In terms of partisan and election advertising, the strongest tool that exists in the Elections Act is spending limits. I believe the Chief Electoral Officer mentioned that there are quite generous spending limits for third parties in the pre-writ period. They're stricter during the writ period.
Spending limits have been upheld as constitutional by the Supreme of Canada on multiple occasions. There's the Harper case, the Libman case and the B.C. FIPA case. There are a number of cases.
The tool is, in some senses, less effective because technology has made it so much cheaper to engage in political communications. That is a positive thing. It has democratized people's ability to communicate with large numbers of voters, but it means that the third party spending limits and the political advertising and partisan advertising spending limits are less effective when entities are using technology to communicate at a very low cost.
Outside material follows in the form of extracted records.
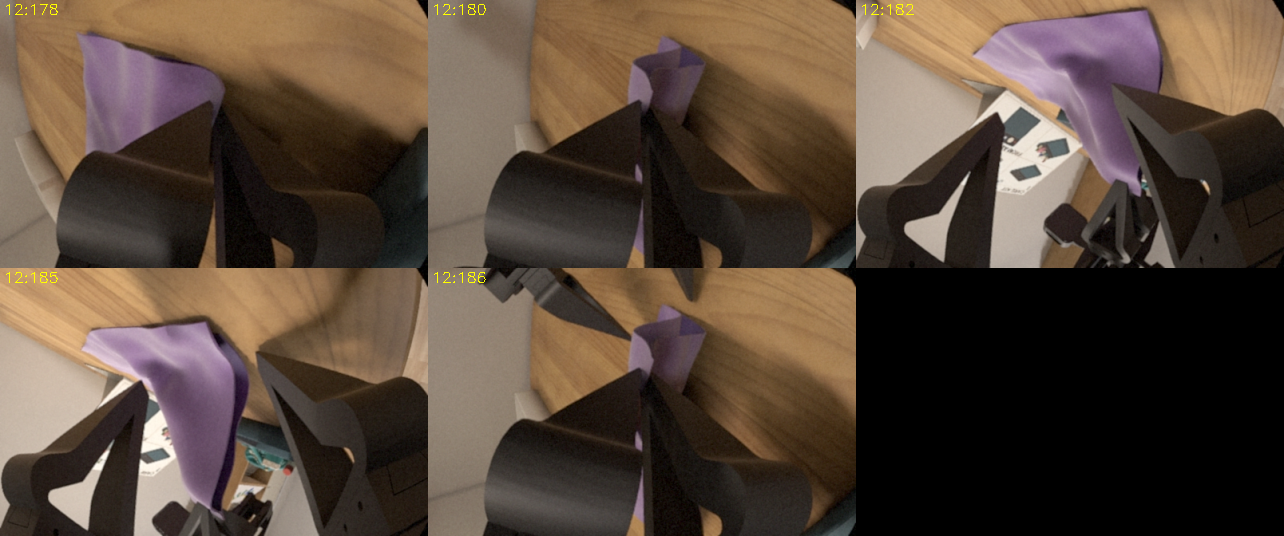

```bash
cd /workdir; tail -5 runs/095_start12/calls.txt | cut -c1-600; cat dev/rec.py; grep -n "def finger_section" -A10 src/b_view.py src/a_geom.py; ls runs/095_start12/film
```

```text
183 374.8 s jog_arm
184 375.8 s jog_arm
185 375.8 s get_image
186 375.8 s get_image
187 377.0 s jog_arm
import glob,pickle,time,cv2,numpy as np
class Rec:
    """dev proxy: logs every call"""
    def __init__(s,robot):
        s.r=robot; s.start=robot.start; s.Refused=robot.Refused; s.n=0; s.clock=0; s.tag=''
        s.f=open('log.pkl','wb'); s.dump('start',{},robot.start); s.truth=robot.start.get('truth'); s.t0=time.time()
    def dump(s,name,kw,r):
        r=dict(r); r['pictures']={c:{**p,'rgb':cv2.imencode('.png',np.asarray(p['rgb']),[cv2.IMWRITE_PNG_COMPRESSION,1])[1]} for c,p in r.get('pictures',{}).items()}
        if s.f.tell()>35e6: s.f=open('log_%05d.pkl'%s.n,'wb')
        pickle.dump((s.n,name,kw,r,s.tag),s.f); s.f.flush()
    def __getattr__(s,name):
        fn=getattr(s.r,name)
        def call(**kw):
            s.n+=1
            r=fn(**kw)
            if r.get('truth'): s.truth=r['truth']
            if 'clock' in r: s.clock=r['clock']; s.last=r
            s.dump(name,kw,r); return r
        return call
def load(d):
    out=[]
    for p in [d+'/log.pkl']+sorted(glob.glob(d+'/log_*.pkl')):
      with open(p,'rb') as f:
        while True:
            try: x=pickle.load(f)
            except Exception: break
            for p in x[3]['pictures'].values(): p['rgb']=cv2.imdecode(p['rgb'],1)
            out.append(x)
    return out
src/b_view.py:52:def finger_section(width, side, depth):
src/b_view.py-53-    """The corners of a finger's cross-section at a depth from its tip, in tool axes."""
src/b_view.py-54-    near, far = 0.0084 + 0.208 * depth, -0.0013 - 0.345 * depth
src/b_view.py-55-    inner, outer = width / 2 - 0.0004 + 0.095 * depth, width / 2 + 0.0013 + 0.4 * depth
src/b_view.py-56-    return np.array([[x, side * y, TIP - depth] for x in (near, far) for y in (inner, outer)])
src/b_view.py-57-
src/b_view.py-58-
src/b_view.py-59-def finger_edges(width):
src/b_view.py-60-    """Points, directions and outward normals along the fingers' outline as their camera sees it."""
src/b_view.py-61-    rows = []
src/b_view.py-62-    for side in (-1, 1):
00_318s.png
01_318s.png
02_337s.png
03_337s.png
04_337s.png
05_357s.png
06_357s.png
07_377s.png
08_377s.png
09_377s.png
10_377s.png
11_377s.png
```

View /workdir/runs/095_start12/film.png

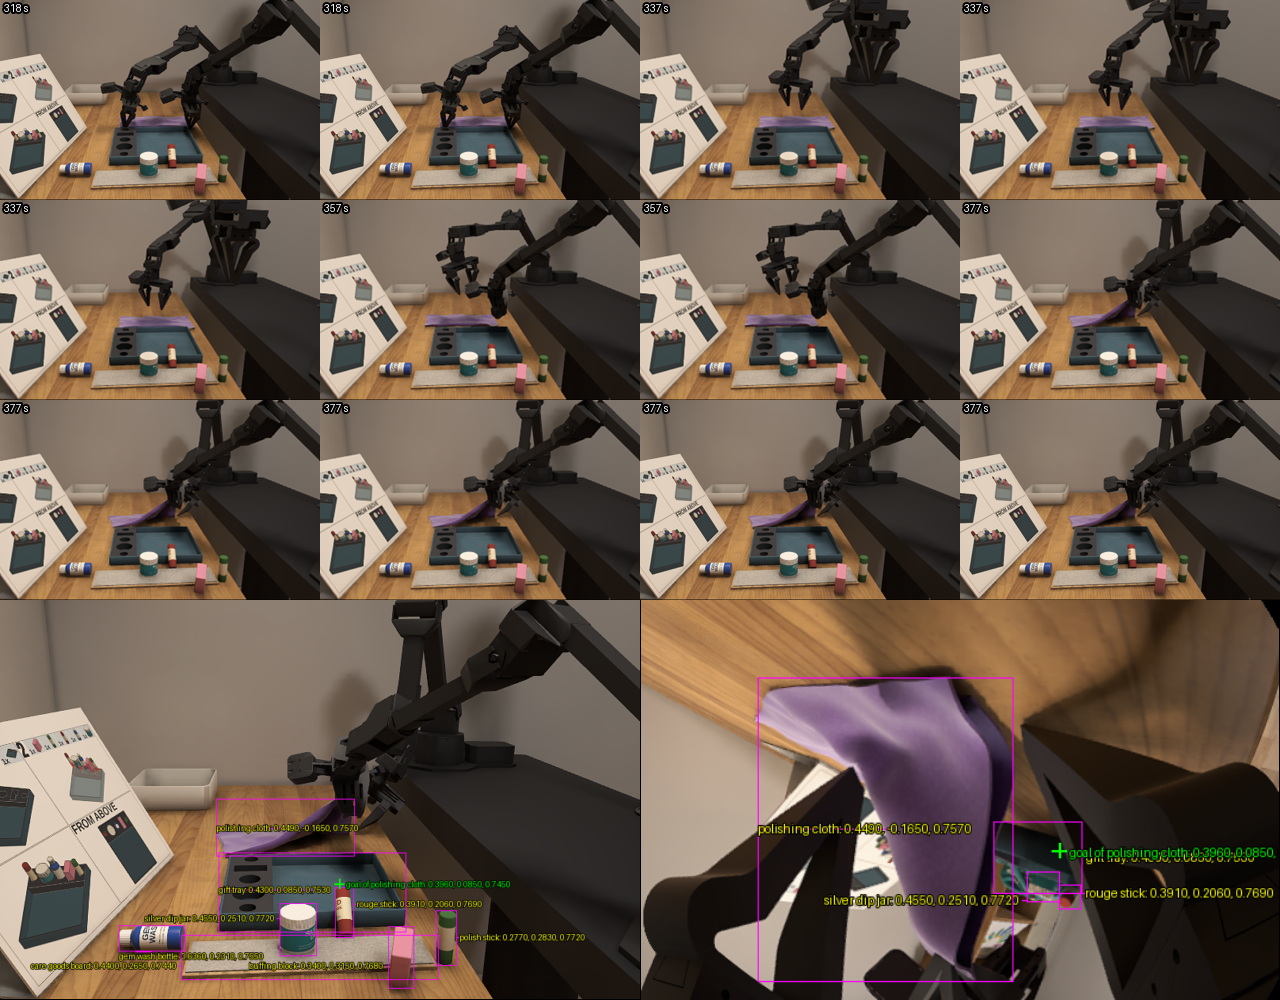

Part of the reason why we have these offences about false statements and other things is that they are trying to target the communication in the advertising, rather than the amount that is being spent. I think where it puts us is we need to come up with new mechanisms for the responsible use of technology. Parliament did so in relation to social media companies in the Elections Modernization Act. We didn't know what ads were being run on Facebook, so now there's a repository of ads.
I think we need similar updating of election laws in relation to artificial intelligence and other new technologies. There is some of that in Bill C-65, but I think there's a lot more thinking, frankly, that we all, as Canadian society, have to do to try to address that. The technology and techniques are changing so quickly that it's a matter of trying to respond in real time.